© 1998 Meredith Sprunger
© 1998 The Christian Fellowship of Students of The Urantia Book
Bruce Bawer
Crown, 1997, 340 pp.
Bruce Bawer is an Episcopalian and one of our leading cultural critics. He has published several volumes of criticism, including Diminishing Fictions, The Aspect of Eternity, and Prophets and Professors, as well as one of the most influential books about homosexuality, A Place at the Table. He has delivered talks and sermons in churches around the country and has published essays on religious subjects in The New York Times Magazine and elsewhere.
Stealing Jesus focuses primarily on Protestant legalism and nonlegalism, the Church of Law and the Church of Love. “In recent years,” Bawer observes, "legalistic Christians have organized into a political movement so successful that when many Americans today hear the word Christianity, they think only of the legalistic variety… Far from being a vestige of traditional Christian faith, in short, it is a distinctively modern phenomenon-one that, while making tradition its rallying cry, has at the deepest level betrayed Christianity’s most precious traditions. In fact it has, as we shall see, carried out a tripartite betrayal.
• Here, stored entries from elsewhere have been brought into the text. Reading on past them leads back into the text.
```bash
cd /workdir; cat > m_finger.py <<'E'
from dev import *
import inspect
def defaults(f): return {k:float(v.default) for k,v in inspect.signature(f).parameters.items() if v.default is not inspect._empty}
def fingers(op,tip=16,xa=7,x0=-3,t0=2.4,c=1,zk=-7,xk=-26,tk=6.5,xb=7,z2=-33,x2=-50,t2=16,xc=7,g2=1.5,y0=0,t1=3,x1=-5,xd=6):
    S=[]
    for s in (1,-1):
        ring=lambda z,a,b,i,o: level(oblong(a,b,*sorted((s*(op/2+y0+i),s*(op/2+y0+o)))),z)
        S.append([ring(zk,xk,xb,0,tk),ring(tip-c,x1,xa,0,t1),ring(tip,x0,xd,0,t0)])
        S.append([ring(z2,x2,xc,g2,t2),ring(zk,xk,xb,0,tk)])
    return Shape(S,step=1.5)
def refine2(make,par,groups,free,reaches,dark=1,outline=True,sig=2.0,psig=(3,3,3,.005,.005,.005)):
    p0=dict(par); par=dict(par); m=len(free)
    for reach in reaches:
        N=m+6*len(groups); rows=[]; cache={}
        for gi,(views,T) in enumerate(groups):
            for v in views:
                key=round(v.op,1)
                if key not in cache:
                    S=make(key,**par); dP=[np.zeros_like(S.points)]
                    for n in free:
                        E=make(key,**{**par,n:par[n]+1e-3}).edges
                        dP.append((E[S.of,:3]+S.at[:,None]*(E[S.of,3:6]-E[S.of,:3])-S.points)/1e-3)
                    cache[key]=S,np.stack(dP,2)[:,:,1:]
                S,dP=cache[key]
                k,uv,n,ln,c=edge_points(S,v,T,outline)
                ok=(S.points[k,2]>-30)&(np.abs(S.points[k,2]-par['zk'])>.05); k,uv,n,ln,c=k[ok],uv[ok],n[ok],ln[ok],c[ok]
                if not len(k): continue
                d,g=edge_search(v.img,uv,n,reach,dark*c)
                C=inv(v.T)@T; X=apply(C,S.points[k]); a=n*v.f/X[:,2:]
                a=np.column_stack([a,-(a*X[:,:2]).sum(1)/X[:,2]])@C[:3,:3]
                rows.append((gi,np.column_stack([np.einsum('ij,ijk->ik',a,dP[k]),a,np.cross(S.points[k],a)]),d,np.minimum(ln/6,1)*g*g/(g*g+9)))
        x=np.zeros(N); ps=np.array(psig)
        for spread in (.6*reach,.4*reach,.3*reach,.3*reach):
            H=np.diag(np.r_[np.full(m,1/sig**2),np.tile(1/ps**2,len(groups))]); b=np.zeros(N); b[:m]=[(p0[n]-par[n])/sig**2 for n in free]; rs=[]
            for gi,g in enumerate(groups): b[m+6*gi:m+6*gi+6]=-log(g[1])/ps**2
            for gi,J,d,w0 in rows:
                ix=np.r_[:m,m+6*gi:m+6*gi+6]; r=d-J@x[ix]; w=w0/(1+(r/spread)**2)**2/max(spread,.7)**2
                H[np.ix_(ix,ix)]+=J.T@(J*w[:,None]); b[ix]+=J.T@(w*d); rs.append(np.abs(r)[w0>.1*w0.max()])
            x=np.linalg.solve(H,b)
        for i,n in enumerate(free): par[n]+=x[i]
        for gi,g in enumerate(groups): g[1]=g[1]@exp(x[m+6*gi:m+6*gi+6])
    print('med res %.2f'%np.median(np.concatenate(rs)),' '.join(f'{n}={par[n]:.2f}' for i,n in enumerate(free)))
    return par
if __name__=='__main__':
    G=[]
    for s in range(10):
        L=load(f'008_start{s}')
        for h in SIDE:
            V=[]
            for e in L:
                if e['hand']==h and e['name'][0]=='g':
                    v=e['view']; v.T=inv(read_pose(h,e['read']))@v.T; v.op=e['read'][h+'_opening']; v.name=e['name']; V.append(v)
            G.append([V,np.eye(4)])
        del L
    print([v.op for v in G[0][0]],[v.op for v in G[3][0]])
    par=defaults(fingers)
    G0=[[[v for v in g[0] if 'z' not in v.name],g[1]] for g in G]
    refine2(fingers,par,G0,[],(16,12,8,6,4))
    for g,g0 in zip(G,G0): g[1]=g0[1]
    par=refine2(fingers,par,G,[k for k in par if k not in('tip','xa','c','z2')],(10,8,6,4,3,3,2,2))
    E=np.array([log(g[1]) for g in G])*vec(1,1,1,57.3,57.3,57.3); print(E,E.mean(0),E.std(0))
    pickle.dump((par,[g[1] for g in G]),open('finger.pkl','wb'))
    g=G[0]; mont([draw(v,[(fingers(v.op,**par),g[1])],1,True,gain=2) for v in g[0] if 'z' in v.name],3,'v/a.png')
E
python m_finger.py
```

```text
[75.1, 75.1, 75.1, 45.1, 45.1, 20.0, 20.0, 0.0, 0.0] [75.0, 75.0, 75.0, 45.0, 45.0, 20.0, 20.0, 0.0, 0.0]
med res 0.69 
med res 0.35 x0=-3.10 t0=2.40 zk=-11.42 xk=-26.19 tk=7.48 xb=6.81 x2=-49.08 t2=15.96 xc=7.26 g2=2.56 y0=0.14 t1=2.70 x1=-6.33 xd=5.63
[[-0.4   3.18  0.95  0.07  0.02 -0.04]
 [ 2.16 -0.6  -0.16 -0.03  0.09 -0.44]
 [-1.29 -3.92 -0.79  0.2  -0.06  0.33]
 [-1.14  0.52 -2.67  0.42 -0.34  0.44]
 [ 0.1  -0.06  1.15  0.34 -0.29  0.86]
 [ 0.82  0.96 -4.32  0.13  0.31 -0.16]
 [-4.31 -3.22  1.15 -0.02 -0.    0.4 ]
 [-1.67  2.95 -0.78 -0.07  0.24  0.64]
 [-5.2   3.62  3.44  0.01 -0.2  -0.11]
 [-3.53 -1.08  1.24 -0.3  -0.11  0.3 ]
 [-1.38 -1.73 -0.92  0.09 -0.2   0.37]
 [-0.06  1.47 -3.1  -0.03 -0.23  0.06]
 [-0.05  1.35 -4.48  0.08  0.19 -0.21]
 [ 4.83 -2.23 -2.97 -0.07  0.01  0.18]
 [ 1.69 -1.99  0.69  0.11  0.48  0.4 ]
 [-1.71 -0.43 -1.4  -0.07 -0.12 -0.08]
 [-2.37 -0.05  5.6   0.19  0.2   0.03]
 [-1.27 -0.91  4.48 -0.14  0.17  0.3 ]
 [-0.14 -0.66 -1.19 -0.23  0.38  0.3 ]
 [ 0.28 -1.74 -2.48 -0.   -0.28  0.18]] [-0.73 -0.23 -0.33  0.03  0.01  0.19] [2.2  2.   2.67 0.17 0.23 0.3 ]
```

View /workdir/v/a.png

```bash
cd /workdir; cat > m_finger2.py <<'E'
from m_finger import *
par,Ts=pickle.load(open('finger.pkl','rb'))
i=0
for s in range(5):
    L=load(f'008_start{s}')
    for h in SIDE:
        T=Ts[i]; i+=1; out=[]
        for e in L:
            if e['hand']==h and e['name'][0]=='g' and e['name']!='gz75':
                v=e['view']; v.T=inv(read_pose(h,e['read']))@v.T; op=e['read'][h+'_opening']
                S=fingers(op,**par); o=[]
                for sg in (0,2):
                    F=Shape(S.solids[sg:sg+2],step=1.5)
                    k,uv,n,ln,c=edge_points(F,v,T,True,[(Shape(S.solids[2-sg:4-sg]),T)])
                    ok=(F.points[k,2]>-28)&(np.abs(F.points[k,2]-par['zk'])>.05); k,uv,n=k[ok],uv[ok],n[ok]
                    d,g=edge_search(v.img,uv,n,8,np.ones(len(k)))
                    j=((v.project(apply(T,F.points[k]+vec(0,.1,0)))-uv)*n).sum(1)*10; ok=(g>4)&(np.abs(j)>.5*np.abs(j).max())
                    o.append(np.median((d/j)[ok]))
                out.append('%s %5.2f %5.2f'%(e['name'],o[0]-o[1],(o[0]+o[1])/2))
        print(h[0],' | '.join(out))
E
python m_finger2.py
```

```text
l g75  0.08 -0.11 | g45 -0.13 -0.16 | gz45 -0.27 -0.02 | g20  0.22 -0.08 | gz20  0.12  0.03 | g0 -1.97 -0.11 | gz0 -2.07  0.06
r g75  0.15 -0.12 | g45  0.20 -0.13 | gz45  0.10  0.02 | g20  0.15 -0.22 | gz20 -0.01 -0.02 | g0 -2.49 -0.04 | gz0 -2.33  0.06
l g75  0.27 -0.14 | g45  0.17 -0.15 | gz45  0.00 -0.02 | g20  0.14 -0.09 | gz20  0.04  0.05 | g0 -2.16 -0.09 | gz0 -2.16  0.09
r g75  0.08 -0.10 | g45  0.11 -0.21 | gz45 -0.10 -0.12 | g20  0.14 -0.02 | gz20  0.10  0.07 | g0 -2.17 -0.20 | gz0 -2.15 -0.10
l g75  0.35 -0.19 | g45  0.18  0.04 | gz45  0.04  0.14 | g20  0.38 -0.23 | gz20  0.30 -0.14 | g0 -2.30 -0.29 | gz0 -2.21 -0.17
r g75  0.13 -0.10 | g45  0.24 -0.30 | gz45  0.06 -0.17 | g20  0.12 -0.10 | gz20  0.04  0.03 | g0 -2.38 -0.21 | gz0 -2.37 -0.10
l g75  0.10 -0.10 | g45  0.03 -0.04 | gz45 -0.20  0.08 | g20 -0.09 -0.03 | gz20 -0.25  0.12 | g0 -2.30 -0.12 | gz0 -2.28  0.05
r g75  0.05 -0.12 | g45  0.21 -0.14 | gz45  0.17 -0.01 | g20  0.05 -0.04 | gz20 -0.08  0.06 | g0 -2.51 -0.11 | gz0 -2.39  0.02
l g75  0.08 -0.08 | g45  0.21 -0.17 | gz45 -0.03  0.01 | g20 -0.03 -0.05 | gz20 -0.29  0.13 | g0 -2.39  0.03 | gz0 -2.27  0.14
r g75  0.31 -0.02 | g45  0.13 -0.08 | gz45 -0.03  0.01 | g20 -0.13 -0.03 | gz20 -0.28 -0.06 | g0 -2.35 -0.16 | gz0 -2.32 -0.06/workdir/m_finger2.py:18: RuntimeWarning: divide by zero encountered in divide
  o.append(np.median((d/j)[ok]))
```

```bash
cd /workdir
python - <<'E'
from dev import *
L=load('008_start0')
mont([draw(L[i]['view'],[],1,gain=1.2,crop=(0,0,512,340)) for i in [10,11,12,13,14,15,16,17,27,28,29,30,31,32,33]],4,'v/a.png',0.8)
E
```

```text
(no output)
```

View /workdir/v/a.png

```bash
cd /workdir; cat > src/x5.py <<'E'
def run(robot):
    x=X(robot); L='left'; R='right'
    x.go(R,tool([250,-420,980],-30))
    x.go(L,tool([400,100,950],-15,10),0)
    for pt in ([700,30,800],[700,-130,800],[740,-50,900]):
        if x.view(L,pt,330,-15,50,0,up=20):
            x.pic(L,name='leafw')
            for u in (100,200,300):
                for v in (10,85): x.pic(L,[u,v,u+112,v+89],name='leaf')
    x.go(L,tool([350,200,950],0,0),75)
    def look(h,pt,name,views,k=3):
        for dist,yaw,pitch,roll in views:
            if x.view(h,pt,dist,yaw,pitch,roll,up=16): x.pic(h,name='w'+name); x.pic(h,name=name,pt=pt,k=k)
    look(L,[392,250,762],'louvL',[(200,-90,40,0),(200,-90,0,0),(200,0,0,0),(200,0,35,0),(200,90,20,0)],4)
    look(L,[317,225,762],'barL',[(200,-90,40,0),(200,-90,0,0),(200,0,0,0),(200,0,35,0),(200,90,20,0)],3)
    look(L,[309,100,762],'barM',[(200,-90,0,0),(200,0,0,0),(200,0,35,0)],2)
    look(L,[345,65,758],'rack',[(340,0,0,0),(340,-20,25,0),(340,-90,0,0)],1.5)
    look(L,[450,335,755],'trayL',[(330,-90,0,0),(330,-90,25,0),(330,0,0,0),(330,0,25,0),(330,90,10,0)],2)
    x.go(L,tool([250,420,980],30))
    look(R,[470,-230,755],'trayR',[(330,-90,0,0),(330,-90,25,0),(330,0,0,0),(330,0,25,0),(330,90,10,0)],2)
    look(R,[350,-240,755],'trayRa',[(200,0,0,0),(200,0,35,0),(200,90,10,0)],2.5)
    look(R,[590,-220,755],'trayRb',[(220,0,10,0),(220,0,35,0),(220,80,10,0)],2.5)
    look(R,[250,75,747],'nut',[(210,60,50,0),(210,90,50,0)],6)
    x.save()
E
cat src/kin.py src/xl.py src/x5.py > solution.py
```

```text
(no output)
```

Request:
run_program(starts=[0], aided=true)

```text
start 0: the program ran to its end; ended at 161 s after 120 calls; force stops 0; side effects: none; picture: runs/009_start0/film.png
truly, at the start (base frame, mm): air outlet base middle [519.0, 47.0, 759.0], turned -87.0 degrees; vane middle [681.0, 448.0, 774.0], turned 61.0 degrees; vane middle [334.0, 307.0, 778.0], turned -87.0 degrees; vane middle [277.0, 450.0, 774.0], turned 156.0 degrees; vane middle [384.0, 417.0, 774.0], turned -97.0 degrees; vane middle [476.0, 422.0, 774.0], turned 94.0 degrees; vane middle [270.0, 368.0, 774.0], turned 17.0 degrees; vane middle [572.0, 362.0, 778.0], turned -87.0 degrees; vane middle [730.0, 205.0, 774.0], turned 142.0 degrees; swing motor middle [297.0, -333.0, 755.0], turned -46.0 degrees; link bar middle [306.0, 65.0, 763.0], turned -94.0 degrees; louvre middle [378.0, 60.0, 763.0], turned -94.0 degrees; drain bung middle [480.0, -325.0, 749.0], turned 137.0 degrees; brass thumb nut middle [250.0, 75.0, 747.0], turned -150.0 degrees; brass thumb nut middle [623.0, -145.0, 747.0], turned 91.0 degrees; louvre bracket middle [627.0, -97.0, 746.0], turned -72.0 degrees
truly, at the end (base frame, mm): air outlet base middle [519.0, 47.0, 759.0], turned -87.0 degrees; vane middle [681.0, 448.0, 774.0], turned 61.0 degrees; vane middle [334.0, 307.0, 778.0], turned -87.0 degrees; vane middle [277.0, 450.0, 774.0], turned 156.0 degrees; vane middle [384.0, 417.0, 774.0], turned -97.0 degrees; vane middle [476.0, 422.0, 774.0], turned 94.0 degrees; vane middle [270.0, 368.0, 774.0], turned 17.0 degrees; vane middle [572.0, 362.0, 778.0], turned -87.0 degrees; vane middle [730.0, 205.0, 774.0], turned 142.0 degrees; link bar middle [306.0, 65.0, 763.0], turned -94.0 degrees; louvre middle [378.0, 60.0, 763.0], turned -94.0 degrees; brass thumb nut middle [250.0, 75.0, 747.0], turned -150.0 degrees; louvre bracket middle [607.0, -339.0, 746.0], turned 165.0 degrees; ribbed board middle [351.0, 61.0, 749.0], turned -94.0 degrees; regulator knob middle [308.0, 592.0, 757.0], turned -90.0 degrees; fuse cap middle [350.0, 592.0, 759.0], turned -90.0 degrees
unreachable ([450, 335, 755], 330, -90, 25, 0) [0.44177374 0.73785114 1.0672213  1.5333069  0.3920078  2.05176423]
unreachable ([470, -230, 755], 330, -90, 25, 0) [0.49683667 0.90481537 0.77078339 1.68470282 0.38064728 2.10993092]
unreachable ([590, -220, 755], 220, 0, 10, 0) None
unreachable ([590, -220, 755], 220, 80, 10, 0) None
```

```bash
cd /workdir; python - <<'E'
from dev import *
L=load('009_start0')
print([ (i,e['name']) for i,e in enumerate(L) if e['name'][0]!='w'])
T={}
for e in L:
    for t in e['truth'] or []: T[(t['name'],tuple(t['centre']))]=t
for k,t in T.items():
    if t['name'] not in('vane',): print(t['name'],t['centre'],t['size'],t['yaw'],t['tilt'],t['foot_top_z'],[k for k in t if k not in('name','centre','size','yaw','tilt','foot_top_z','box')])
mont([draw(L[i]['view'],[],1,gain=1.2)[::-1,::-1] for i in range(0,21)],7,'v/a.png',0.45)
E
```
Bawer traces the development of Protestant legalism during the 19th and 20th centuries. Rooted in John Nelson Darby’s dispensational premillennialism and End Times theology that was popularized by the Scofield Reference Bible, the writings of E. Schuyler English, and The Fundamentals, a series of essays authored by ministers and theological professors defending fundamentalistic doctrine, the stage was set for the resurgence of legalistic theology.
The dynamic behind this conservative revival was the fear aroused by the theory of evolution, HigherCriticism in biblical research, and a reaction against Rauschenbush’s Social Gospel. “Faced with the chance to embrace new knowledge and reason, American fundamentalists — unlike virtually all other Christians around the world — chose instead to ally themselves with ignorance and irrationality.” (p. 90)
This heritage is carried on by Hal Lindsey in The Late Great Planet Earth, Jerry Falwell and the Moral Majority, the fundamentalist takeover of the Southern Baptists, Pat Robertson and the Christian Coalition, and to a lesser degree by James Dobson and Focus on Family, and Bill McCartney and the Promise Keepers. This Church of Law, in the opinion of Bawer, is not a setting in which intelligent, serious people can expect to work out meaningful and responsible answers to ultimate questions. “Nor is it something that the earliest followers of Jesus would have recognized as Christianity. I don’t think it’s an exaggeration, in fact, to suggest that if the first Christians were exposed to the rhetoric of Robertson, Reed, Dobson, Falwell, and company, they might well ask, in astonishment, 'How did these vicious people manage to steal the name of Jesus?”” (p. 28)
Stealing Jesus at times bogs down in minutia, but it is a good survey of the origin and development of differences among fundamentalists, evangelicals, and mainline churches. It might be regarded as a sequel to John Shelby Spong’s Rescuing the Bible from Fundamentalism.